Finalement ce livre contient beaucoup d’informations exactes, puisées aux meilleures sources ; dans les deux camps : l’AAARGH, et les bulletins de la VT, pour le camp révisionniste. Ils sont manifestement lus attentivement et épluchés, quasiment en temps réel.
Il est bon que toutes les informations vraies circulent. Bien sûr elles sont, dans ce livre, polarisées par les préjugés.
Justement, les préjugés de Michaël et d’Adrien sont bien connus et identifiables. Au surplus ce livre permet assez aisément de pénétrer dans leur psyché. Tout ce qu’il contient peut donc aisément être retourné. Et je pense que plusieurs des lecteurs de ce livre, a priori hostile à Garaudy et à la « négation » de ce qui est arrivé aux Juifs pendant la guerre (évidemment !) n’ont certes pas changé d’avis à la lecture de ce livre, mais se sont plusieurs fois gratté l’occiput. Ils possèdent maintenant une foule d’informations que nous n’aurions pas eu les moyens de diffuser nous-mêmes, et qui ne demandent qu’à s’organiser maintenant dans leur esprit d’une manière qui ne le gratouillerait plus.
Donc la diffusion de ce livre est une bonne chose pour le révisionnisme, et pour la Vieille Taupe en particulier ! Il établit d’une manière convaincante que la conférence révisionniste de Téhéran (sur laquelle il s’ouvre, pour la dénoncer) résulte en définitive d’initiatives de la VT, et en particuliers de la publication des Mythes fondateurs de la politique israélienne de Roger Garaudy, et de l’écho que ce livre a eu, en particulier dans les pays arabes.
Pour le reste, c’est simple. Puisque les chambres à gaz ont existé (point de départ obligé pour un universitaire, sinon il cesse de l’être) ceux qui les nient, et par conséquent Garaudy, sont nécessairement des crétins ou des antisémites, ou plus probablement, les deux à la fois. Et la vie de Garaudy est un naufrage.
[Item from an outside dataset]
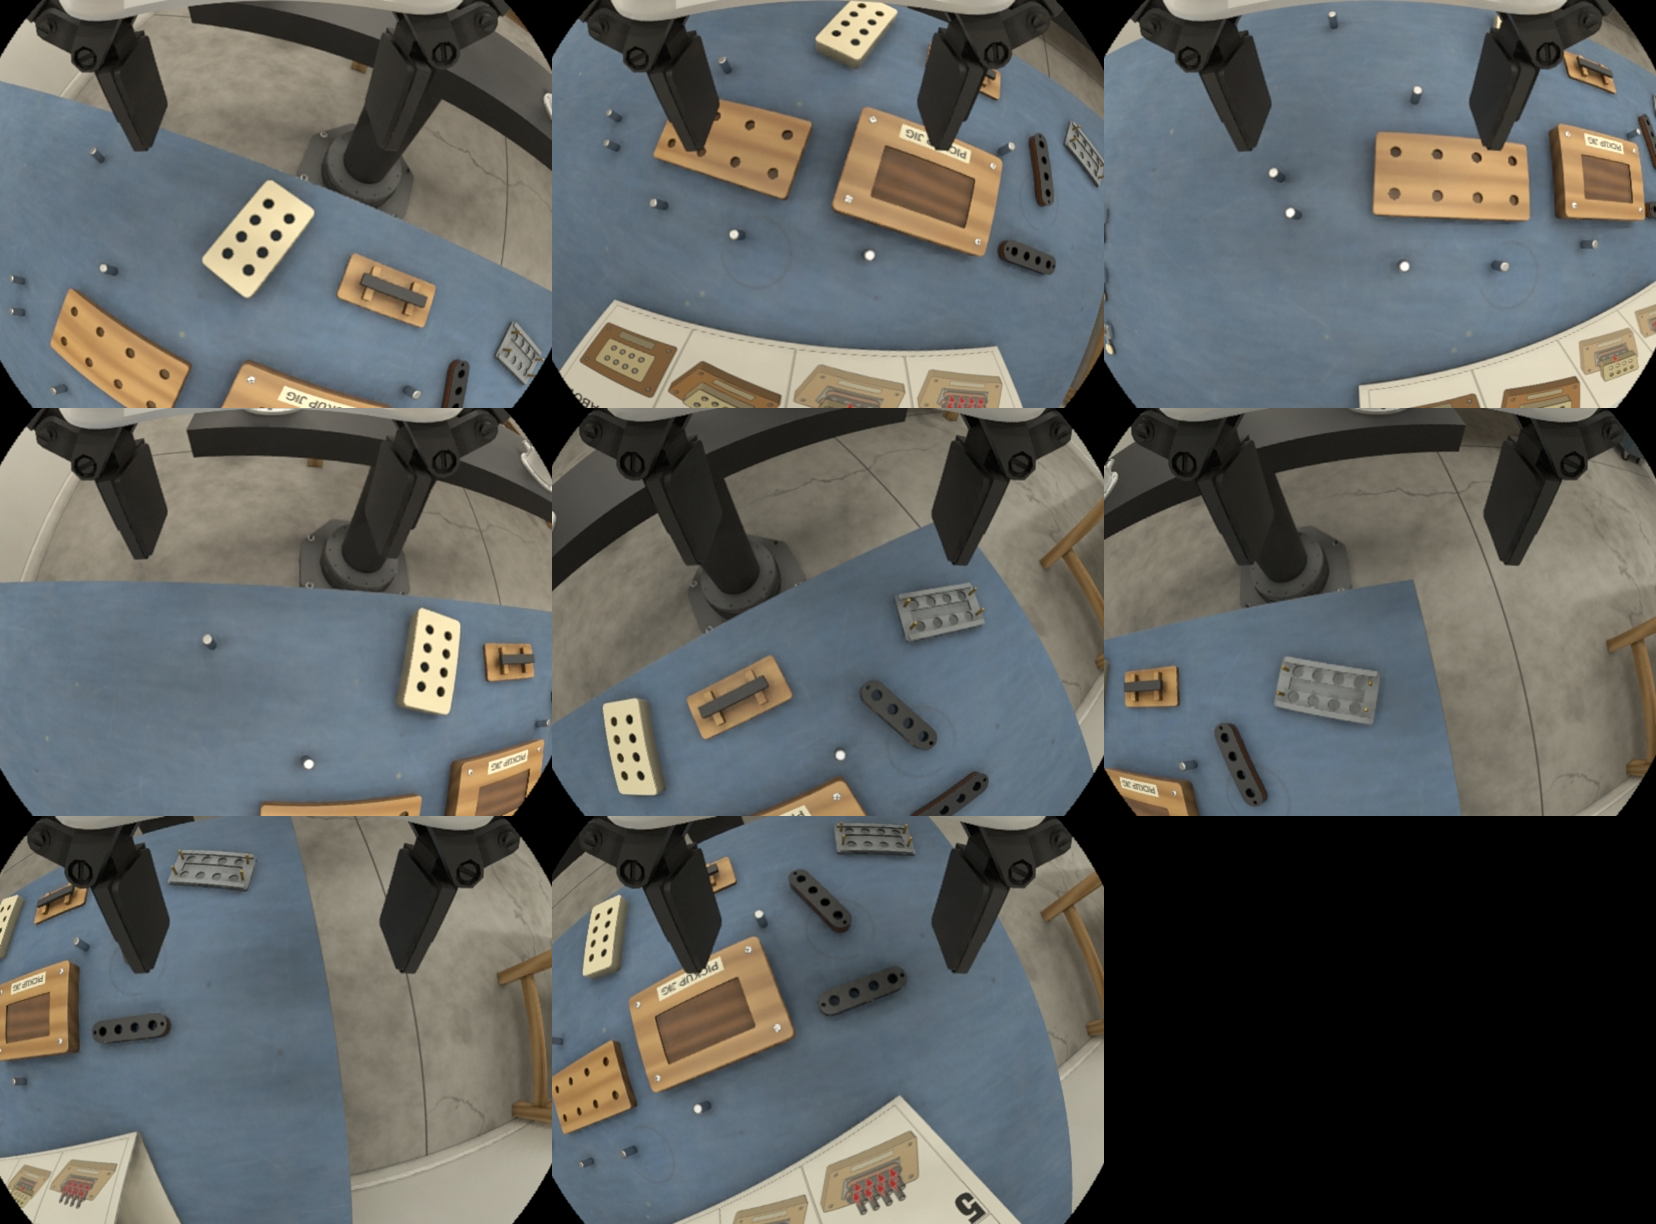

Et sa philosophie itou…
En dehors de quelques récits totalement mensongers, visant à présenter des révisionnistes comme ridicules, agressifs et violents, où l’on peut penser que nos duettistes ont été induits en erreur par leurs informateurs ou leurs sources, et quelques entourloupes grossières, classiques du genre[1][19], la documentation est dans l’ensemble remarquable et véridique !
Si bien que s’il venait à un lecteur l’idée que le postulat de départ pourrait n’être pas aussi évidemment assuré, le livre se transforme en  panégyrique des révisionnistes en général et de la VT [laVieille Taupe – ndlr] en particulier ! Et de toute façon il diffuse largement, jusque dans des têtes complètement inaccessibles pour moi, exactement ce que je voulais y diffuser ! Par exemple l’existence de la consigne de mettre un t à médiats jusqu’à ce qu’ils se soumettent. Ou l’image d’une Vieille Taupe pacifique, qui a « cessé le combat révisionniste », et d’un pauvre homme isolé qui fait le tour de la place de Beaune en brandissant, crosse en l’air, son fusil !
La manière dont l’affaire Abbé Pierre est racontée au début du livre, peut se retourner comme une crêpe. Surtout si on relève dans l’épilogue (p.407) que l’un des derniers déplacements de l’abbé (janvier 2006) avant sa mort, fut pour se rendre chez Garaudy. « Deux frères, deux doigts de la main, nous le sommes restés ». Et si page 251 on avait relevé cette citation d’une lettre du 15 juin 1996 envoyée au Monde (bien sûr non publiée) : « Pour moi, au monastère, j’ai pu au calme lire et annoter le livre incriminé. Je n’y ai rien trouvé de blâmable ».
L’abbé était devenu « révisionniste » !
Les voies de Dieu sont insondables.
On ne peut pas reprocher à Michaël et Adrien d’avoir foi aux chambres à gaz. Mais, dans l’épilogue, leurs commentaires sur le dentier de Garaudy, et le ton général d’ironie sur les dégradations qu’entraîne la vieillesse ne sont déshonorants que pour eux.